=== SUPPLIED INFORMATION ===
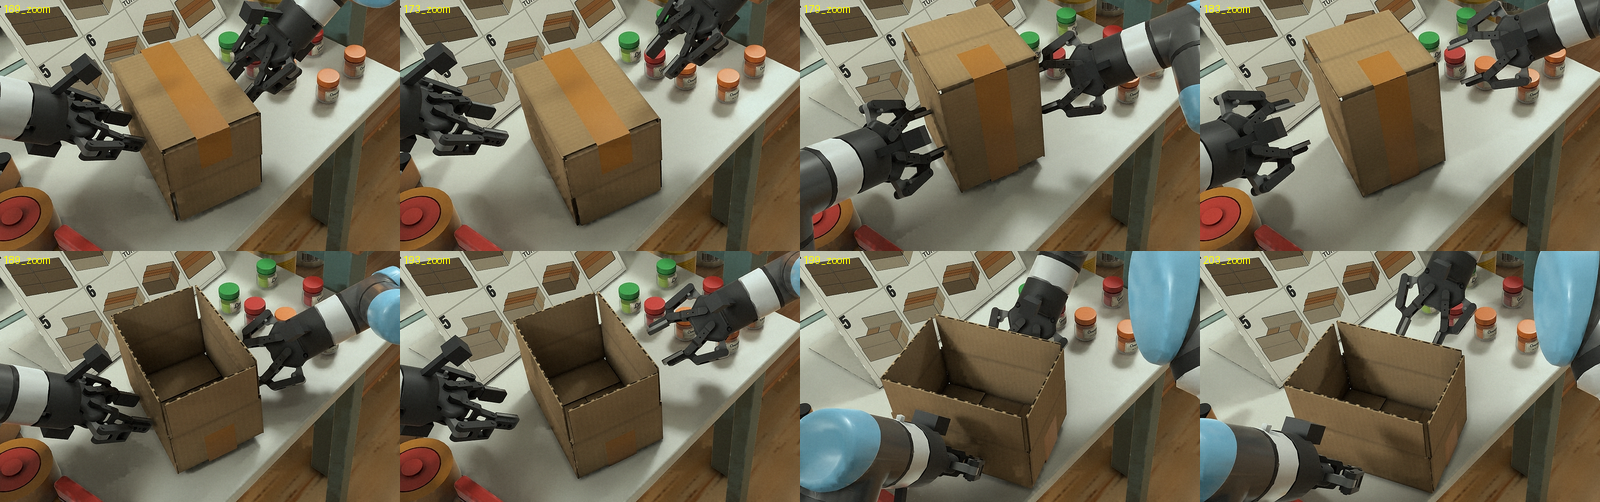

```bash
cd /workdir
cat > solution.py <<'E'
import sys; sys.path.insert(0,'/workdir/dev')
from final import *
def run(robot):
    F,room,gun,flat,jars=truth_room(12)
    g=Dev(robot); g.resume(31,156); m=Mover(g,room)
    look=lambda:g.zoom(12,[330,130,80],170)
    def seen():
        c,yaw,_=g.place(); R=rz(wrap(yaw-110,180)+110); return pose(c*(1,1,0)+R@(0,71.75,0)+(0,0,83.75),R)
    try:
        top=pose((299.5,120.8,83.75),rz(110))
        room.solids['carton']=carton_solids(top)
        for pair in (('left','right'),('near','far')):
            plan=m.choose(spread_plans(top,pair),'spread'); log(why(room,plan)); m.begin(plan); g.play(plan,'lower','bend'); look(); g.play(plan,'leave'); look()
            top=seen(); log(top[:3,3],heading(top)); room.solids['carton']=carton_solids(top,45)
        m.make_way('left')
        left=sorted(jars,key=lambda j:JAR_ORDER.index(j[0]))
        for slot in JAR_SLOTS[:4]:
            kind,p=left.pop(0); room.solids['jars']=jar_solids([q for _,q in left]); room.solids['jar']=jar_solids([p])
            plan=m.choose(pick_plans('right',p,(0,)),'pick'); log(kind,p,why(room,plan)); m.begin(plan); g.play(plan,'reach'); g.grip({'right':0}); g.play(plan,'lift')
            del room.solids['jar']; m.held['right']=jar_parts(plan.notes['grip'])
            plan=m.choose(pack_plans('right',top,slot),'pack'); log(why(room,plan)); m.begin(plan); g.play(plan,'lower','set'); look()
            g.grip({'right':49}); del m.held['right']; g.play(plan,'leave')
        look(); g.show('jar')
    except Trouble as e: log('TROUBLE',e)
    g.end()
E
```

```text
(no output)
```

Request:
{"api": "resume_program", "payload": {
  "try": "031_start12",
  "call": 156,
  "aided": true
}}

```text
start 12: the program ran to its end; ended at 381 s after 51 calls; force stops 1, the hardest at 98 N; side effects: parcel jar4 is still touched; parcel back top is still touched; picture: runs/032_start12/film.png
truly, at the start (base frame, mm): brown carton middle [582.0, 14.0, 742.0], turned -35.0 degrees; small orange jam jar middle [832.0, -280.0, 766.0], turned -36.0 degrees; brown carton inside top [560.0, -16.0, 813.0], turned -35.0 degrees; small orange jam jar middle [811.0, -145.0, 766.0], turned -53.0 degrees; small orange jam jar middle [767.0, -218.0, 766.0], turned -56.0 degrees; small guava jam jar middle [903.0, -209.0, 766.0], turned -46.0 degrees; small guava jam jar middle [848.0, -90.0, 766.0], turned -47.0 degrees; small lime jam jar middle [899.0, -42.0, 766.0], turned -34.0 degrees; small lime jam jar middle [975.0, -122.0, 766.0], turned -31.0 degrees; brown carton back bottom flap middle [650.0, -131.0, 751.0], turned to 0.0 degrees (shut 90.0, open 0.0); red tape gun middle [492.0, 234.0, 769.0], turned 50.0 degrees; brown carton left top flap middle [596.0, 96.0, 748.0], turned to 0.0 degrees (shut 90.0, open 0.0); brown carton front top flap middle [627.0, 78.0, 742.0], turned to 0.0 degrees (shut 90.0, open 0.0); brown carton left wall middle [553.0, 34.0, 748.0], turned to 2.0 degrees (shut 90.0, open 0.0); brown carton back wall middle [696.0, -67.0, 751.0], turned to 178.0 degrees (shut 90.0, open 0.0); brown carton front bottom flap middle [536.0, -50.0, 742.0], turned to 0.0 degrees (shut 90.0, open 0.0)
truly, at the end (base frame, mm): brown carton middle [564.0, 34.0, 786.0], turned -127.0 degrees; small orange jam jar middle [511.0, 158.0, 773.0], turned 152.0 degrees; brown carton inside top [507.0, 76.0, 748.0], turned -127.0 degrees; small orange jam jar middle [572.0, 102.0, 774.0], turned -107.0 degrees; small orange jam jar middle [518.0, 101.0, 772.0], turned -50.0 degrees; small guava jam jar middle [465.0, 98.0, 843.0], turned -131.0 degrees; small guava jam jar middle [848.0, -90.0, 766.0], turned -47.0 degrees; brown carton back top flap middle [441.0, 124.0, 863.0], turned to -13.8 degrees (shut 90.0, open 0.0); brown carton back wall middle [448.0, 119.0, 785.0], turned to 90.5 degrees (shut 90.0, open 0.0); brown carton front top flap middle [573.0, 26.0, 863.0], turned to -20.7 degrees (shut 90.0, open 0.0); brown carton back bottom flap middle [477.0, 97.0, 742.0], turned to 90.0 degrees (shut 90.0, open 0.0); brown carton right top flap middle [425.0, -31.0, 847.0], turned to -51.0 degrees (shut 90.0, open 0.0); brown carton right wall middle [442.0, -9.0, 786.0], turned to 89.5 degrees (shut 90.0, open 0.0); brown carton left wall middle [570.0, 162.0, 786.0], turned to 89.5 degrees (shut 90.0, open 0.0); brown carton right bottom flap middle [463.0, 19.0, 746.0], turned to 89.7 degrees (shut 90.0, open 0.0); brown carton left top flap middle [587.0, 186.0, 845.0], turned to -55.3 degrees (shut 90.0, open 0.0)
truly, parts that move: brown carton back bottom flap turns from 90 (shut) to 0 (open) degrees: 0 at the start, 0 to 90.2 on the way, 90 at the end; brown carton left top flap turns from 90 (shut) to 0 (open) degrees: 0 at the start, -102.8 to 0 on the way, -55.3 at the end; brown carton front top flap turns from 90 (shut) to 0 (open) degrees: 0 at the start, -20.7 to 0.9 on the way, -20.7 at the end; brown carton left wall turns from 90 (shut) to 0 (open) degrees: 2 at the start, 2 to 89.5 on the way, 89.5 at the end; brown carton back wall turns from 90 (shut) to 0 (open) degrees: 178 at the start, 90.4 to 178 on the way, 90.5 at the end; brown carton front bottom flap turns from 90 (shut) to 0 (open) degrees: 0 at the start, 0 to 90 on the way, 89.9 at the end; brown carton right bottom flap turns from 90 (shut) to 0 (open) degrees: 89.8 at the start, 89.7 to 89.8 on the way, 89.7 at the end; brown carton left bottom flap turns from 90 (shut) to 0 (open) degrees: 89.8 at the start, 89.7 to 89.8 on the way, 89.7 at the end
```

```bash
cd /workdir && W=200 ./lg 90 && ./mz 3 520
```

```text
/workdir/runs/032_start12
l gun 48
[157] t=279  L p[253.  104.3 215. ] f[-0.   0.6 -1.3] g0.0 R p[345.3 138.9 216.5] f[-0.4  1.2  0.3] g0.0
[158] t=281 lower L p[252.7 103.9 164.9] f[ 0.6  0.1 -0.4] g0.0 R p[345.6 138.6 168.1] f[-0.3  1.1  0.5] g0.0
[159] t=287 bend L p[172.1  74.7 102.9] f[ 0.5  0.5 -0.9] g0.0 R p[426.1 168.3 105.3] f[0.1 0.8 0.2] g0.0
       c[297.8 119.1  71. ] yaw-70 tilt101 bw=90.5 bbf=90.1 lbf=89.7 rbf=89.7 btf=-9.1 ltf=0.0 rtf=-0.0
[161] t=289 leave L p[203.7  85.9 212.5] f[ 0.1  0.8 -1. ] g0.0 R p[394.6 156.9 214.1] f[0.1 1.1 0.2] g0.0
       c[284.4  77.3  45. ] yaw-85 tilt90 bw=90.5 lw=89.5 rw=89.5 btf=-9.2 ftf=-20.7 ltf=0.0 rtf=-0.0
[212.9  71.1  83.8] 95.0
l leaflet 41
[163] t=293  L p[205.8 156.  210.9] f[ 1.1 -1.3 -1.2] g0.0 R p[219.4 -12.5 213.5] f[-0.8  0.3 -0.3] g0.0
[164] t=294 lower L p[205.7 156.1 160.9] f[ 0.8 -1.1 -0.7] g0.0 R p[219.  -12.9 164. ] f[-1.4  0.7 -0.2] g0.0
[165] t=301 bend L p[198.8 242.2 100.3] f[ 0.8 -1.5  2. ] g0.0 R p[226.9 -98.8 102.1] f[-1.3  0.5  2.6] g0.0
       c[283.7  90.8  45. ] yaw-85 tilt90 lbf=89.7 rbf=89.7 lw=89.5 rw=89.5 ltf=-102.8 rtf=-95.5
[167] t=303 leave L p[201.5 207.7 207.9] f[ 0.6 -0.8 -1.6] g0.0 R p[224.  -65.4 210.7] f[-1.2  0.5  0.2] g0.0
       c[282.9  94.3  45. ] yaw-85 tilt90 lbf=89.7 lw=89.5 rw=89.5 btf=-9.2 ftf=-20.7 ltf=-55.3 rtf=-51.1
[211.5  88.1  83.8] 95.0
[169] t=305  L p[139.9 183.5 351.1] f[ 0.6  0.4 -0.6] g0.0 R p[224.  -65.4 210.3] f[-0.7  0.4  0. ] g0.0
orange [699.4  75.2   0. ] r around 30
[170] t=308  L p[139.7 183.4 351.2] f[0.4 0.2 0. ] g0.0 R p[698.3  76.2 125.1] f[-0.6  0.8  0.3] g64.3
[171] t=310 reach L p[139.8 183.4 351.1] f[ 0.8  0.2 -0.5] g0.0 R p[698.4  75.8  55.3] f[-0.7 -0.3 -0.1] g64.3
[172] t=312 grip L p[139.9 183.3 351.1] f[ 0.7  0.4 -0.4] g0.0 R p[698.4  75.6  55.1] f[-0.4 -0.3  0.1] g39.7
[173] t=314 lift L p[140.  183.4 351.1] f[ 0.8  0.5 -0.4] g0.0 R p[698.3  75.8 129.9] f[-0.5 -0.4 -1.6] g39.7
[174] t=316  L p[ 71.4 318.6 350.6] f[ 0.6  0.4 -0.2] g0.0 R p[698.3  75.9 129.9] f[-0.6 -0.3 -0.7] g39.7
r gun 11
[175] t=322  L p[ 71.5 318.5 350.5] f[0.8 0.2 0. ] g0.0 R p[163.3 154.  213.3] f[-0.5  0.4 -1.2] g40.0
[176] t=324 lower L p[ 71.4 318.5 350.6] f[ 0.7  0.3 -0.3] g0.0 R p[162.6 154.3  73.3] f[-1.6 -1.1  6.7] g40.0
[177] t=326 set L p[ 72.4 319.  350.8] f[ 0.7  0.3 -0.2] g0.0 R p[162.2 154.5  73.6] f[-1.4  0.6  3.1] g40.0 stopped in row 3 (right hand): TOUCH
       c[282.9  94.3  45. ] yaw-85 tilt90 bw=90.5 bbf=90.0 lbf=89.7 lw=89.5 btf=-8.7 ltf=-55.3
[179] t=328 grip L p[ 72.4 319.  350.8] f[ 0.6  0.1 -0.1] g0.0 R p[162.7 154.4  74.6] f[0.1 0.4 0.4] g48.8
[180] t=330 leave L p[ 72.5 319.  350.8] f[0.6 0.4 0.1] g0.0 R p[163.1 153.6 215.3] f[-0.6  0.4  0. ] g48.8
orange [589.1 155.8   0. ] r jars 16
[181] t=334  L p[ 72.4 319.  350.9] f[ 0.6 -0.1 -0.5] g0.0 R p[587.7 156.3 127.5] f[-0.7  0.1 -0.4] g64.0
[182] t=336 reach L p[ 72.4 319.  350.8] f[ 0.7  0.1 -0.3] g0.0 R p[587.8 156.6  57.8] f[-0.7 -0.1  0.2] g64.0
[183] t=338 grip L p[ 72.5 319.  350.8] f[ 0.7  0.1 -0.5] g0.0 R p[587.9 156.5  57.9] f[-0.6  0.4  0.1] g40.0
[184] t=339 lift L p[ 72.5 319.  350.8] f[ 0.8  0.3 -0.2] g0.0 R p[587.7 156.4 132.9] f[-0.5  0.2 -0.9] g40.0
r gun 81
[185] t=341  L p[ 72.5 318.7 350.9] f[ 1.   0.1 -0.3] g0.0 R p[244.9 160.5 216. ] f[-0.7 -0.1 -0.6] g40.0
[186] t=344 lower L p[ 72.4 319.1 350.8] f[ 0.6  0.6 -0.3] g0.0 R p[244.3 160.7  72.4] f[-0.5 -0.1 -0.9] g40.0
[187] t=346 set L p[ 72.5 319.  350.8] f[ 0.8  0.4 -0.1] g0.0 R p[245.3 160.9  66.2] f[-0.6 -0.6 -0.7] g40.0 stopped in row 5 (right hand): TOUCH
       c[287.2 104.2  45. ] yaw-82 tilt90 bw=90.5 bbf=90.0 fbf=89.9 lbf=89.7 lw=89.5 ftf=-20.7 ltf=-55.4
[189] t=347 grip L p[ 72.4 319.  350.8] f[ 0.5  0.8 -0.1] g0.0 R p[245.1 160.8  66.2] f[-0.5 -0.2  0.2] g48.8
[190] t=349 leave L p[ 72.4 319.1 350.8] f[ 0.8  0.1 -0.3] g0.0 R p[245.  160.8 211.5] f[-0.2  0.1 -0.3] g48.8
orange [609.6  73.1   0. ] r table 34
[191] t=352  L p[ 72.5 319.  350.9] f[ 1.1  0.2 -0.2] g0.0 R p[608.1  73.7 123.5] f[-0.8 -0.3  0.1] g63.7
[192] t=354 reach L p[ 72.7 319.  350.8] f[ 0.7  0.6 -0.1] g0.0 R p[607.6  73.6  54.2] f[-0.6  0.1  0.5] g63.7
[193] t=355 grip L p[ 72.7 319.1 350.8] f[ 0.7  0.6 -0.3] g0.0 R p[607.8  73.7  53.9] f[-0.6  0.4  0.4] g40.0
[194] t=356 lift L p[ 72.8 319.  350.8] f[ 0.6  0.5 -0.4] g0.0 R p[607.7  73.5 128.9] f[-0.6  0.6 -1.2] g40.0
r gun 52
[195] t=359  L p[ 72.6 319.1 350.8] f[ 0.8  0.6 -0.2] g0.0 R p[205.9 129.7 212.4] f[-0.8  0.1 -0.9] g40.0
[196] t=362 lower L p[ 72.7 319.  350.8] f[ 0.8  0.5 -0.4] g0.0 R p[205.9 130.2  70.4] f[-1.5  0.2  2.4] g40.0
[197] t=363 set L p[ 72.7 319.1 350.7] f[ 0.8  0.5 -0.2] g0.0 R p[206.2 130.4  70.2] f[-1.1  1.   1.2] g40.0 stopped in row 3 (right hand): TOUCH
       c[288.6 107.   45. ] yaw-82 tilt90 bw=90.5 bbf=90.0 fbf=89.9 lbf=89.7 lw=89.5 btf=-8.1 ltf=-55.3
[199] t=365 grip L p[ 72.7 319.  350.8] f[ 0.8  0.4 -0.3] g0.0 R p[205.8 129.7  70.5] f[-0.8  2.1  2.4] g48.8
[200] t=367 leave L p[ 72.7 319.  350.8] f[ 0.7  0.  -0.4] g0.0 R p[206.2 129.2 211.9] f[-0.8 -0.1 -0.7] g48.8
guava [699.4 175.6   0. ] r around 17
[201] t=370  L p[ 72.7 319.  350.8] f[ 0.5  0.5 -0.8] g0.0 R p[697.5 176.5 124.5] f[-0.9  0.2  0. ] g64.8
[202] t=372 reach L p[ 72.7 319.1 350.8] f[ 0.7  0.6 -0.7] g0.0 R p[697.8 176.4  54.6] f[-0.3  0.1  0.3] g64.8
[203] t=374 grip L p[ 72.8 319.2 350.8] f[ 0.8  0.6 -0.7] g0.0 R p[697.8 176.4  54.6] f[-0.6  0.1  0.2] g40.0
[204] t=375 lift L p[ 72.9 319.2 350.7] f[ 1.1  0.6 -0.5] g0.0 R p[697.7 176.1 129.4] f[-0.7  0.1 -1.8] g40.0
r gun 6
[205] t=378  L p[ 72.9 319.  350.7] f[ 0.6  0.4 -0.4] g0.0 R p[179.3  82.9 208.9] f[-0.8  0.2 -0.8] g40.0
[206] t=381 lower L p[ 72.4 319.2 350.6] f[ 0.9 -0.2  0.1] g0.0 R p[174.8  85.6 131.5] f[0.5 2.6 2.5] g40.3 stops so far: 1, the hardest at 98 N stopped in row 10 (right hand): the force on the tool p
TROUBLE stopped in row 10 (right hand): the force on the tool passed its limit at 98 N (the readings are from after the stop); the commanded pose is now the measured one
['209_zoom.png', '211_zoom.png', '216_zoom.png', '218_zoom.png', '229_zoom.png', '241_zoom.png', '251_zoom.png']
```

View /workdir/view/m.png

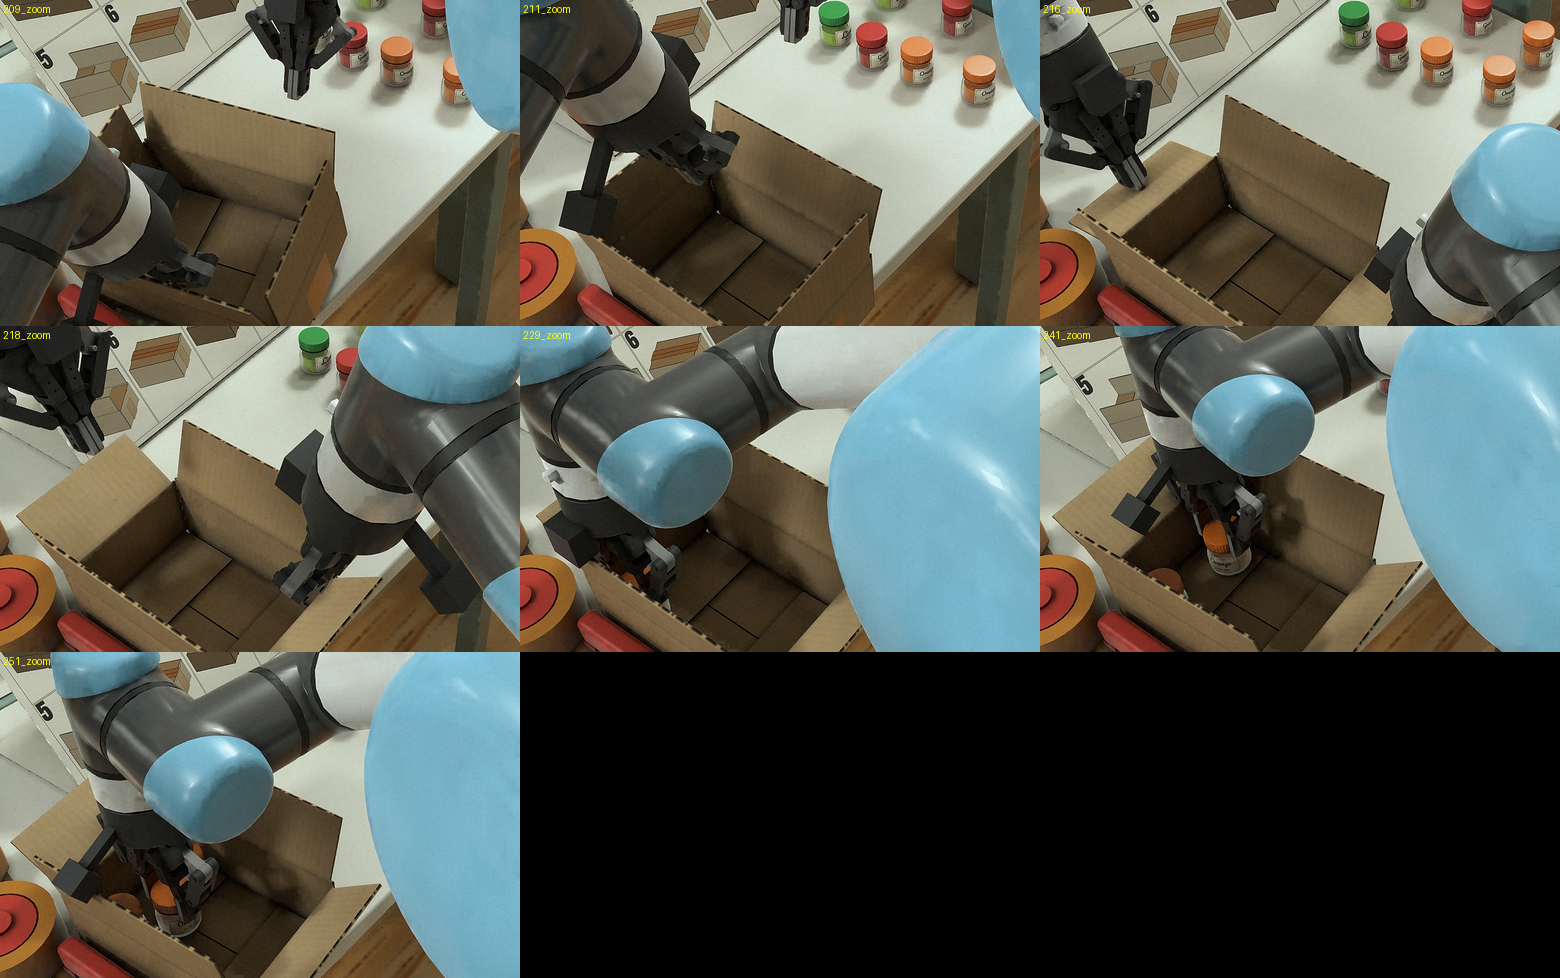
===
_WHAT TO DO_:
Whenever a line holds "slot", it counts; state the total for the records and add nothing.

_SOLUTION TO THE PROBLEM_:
2